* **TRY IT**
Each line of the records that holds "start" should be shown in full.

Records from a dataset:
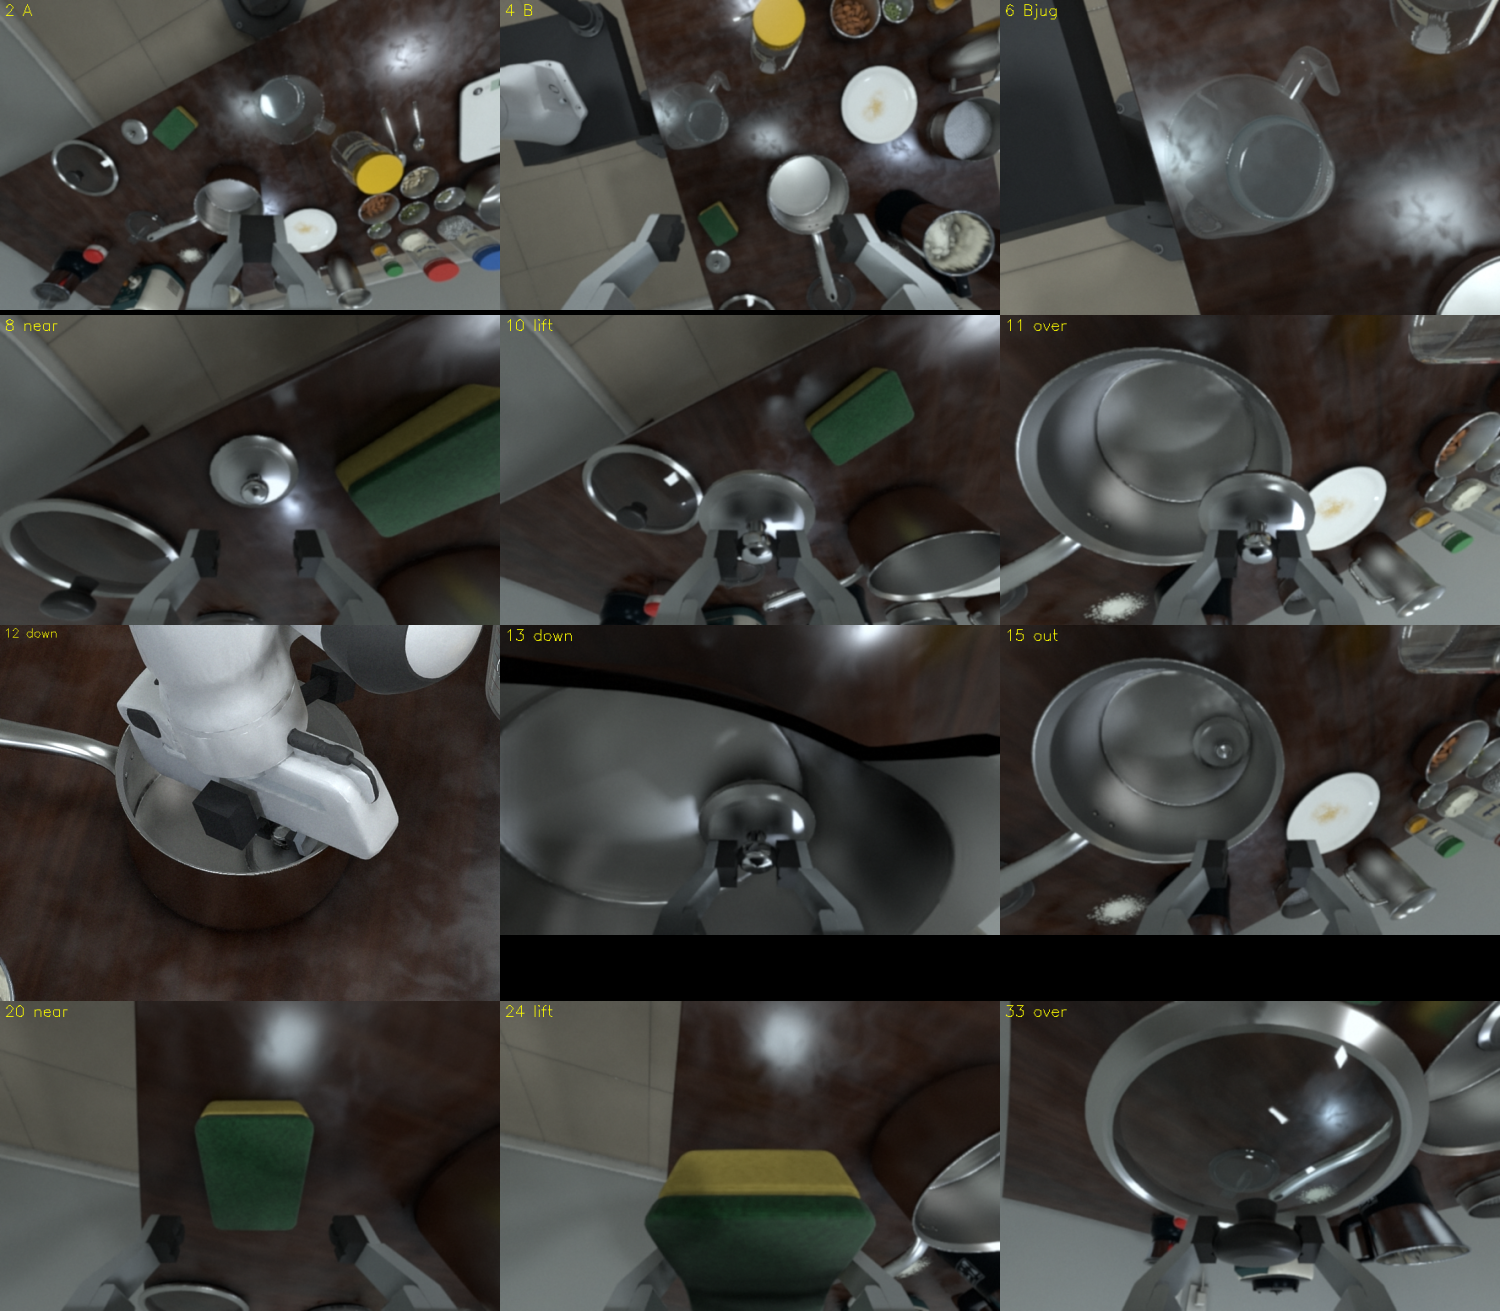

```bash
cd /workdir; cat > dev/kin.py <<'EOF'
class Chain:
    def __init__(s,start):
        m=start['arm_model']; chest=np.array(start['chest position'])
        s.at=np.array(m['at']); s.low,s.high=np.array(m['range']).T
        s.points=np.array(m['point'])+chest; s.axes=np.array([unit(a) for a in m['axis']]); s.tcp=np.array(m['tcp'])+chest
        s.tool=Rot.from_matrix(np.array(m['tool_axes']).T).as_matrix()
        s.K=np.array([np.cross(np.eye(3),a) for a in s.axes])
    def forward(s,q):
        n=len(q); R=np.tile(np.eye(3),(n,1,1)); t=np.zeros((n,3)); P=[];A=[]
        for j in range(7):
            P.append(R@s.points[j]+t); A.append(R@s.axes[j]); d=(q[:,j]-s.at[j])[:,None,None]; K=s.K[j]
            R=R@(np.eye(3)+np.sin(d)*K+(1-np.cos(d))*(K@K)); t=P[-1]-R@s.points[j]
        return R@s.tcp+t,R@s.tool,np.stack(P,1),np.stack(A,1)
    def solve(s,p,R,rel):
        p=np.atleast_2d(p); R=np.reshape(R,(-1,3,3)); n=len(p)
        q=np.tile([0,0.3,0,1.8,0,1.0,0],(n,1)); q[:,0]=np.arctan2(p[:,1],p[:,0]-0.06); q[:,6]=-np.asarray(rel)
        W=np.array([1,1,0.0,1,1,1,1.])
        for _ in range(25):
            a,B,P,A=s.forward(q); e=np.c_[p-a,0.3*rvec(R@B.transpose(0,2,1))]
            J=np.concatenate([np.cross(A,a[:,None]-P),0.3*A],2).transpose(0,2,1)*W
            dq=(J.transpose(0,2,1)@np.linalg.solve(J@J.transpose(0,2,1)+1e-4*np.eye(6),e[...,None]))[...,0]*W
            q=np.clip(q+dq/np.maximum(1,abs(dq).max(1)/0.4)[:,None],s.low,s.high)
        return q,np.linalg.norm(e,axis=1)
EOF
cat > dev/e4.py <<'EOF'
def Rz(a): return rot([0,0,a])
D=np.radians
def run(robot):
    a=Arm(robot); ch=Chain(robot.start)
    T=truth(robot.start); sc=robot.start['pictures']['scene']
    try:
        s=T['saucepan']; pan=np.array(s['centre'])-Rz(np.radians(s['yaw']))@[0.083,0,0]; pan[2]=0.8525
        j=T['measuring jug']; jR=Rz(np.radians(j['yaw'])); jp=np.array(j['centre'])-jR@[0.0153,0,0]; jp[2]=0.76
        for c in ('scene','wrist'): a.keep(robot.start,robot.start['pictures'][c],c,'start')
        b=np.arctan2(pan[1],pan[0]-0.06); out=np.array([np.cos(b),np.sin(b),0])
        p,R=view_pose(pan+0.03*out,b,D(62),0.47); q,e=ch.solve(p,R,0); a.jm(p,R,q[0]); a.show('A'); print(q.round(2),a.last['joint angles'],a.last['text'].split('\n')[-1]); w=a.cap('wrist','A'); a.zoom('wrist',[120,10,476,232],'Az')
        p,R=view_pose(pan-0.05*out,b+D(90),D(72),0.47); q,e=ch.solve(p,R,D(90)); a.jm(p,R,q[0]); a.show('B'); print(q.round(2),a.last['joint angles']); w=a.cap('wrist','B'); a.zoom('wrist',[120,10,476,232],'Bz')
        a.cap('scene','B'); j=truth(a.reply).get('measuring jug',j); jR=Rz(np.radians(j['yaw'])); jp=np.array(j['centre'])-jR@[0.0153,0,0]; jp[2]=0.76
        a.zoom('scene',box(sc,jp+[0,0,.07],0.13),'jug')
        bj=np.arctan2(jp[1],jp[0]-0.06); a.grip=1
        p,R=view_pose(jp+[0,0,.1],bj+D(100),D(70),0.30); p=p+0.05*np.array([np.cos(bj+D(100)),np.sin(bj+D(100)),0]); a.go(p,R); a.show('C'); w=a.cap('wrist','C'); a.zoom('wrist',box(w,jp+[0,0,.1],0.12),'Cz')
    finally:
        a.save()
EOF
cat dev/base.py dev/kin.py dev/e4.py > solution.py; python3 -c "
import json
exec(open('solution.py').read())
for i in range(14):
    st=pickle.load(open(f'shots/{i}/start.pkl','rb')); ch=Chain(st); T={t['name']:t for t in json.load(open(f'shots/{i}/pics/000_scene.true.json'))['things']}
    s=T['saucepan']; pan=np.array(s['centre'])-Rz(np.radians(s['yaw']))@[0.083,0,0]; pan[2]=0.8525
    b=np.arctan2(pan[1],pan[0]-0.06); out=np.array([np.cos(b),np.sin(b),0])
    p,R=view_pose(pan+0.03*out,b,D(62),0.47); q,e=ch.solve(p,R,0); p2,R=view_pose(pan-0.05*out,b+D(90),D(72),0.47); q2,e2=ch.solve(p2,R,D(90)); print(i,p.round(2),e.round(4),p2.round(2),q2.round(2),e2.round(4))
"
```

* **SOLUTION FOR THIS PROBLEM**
    def __init__(s,start):
        m=start['arm_model']; chest=np.array(start['chest position'])
    a=Arm(robot); ch=Chain(robot.start)
    T=truth(robot.start); sc=robot.start['pictures']['scene']
        for c in ('scene','wrist'): a.keep(robot.start,robot.start['pictures'][c],c,'start')
    st=pickle.load(open(f'shots/{i}/start.pkl','rb')); ch=Chain(st); T={t['name']:t for t in json.load(open(f'shots/{i}/pics/000_scene.true.json'))['things']}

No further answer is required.